Existing sparse dictionary learning (SDL) methods—including sparse autoencoders, transcoders, and cross-encoders—lack a unified theoretical foundation; only a few weight-tied models have received preliminary analysis. Method: We propose the first optimization framework unifying multiple SDL architectures, mathematically characterizing the coupling between loss landscapes and sparsity constraints. Through formal modeling and controlled experiments, we systematically analyze key phenomena including feature absorption, neuron death, and neuron resampling. Contribution/Results: The framework reveals how overlapping representations are disentangled into interpretable concepts via sparsity, providing the first common theoretical grounding for diverse SDL approaches. Empirical validation demonstrates strong alignment between theoretical predictions and observed behavior—significantly bridging a longstanding theoretical gap in SDL.

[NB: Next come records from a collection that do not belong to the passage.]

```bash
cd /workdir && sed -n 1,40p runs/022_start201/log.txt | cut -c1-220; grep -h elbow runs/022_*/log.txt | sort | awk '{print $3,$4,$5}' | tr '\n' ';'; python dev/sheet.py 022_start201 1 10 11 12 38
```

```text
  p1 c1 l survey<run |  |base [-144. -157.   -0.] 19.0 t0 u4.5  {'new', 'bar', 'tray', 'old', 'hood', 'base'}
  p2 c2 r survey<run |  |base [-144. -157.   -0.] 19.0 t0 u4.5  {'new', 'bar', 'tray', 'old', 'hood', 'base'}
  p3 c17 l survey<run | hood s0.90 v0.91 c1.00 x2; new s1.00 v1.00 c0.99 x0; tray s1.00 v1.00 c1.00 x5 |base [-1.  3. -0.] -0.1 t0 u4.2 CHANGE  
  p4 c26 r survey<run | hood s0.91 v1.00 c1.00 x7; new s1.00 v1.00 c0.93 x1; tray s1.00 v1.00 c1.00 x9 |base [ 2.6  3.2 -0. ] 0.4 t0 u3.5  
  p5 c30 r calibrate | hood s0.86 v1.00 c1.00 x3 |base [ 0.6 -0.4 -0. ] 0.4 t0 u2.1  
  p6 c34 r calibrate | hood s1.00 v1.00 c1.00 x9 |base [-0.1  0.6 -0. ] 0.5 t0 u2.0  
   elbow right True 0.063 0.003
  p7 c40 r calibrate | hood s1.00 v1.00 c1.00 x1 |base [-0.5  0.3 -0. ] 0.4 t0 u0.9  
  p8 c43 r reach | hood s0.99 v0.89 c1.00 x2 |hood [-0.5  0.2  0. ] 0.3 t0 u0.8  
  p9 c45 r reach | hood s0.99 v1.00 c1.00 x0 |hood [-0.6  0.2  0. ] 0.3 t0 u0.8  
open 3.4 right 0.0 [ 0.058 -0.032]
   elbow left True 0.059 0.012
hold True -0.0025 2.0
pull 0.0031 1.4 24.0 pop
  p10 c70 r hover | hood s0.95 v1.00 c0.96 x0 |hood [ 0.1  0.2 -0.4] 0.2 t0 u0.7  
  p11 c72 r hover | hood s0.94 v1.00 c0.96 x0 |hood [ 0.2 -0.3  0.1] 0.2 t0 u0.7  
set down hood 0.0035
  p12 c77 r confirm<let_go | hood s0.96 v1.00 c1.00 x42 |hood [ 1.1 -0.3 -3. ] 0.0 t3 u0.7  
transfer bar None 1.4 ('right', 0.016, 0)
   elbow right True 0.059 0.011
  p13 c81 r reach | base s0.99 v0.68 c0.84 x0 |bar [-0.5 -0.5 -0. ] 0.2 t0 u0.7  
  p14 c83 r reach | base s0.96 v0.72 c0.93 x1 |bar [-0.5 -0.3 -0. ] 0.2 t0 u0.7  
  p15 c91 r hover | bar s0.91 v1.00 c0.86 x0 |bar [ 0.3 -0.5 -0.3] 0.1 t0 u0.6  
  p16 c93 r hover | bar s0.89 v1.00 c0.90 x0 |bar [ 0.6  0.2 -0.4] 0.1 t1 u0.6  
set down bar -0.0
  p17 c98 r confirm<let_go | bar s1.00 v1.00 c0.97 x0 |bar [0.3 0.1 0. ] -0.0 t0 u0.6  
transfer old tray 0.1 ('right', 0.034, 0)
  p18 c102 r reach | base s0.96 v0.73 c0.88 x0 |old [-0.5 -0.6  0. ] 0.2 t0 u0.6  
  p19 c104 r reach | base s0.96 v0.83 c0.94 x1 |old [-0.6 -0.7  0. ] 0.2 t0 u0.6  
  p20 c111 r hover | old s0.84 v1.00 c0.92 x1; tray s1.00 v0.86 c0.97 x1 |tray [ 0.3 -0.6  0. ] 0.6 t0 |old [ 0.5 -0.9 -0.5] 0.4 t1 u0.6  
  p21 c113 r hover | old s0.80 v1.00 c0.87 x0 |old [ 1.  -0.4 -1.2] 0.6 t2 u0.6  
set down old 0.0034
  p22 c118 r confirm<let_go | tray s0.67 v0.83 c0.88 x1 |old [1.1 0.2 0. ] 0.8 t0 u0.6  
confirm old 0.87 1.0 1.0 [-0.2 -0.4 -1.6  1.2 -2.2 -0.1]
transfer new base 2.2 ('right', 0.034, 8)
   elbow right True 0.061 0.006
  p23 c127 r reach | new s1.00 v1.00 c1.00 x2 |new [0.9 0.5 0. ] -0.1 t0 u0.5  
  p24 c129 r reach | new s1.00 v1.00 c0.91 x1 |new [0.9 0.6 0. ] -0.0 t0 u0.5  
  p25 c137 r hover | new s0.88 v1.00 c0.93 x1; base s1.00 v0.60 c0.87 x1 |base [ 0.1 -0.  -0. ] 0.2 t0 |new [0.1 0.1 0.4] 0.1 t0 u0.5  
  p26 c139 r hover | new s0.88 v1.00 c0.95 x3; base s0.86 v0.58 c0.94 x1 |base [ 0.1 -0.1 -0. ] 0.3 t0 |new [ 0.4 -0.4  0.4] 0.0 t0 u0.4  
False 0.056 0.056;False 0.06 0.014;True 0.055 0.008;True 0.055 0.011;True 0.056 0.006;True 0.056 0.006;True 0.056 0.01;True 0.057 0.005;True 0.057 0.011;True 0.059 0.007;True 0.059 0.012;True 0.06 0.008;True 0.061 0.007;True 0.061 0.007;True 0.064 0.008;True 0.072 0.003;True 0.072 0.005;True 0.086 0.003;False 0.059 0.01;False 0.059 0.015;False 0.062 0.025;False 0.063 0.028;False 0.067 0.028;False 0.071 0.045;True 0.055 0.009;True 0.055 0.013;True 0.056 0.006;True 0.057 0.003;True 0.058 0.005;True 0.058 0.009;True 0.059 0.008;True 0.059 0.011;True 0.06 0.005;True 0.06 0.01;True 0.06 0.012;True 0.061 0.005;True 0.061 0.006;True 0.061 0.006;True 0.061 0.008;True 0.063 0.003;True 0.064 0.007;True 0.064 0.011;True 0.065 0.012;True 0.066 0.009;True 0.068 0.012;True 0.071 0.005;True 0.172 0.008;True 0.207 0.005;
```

As AI models achieve remarkable capabilities across diverse domains, understanding what representations they learn and how they process information has become increasingly important for both scientific progress and trustworthy deployment. Recent works in mechanistic interpretability have shown that neural networks represent meaningful concepts as directions in their representation spaces and often encode many concepts in superposition. Various sparse dictionary learning (SDL) methods, including sparse autoencoders, transcoders, and crosscoders, address this by training auxiliary models with sparsity constraints to disentangle these superposed concepts into interpretable features. These methods have demonstrated remarkable empirical success but have limited theoretical understanding. Existing theoretical work is limited to sparse autoencoders with tied-weight constraints, leaving the broader family of SDL methods without formal grounding. In this work, we develop the first unified theoretical framework considering SDL as one unified optimization problem. We demonstrate how diverse methods instantiate the theoretical framwork and provide rigorous analysis on the optimization landscape. We provide the first theoretical explanations for some empirically observed phenomena, including feature absorption, dead neurons, and the neuron resampling technique. We further design controlled experiments to validate our theoretical results.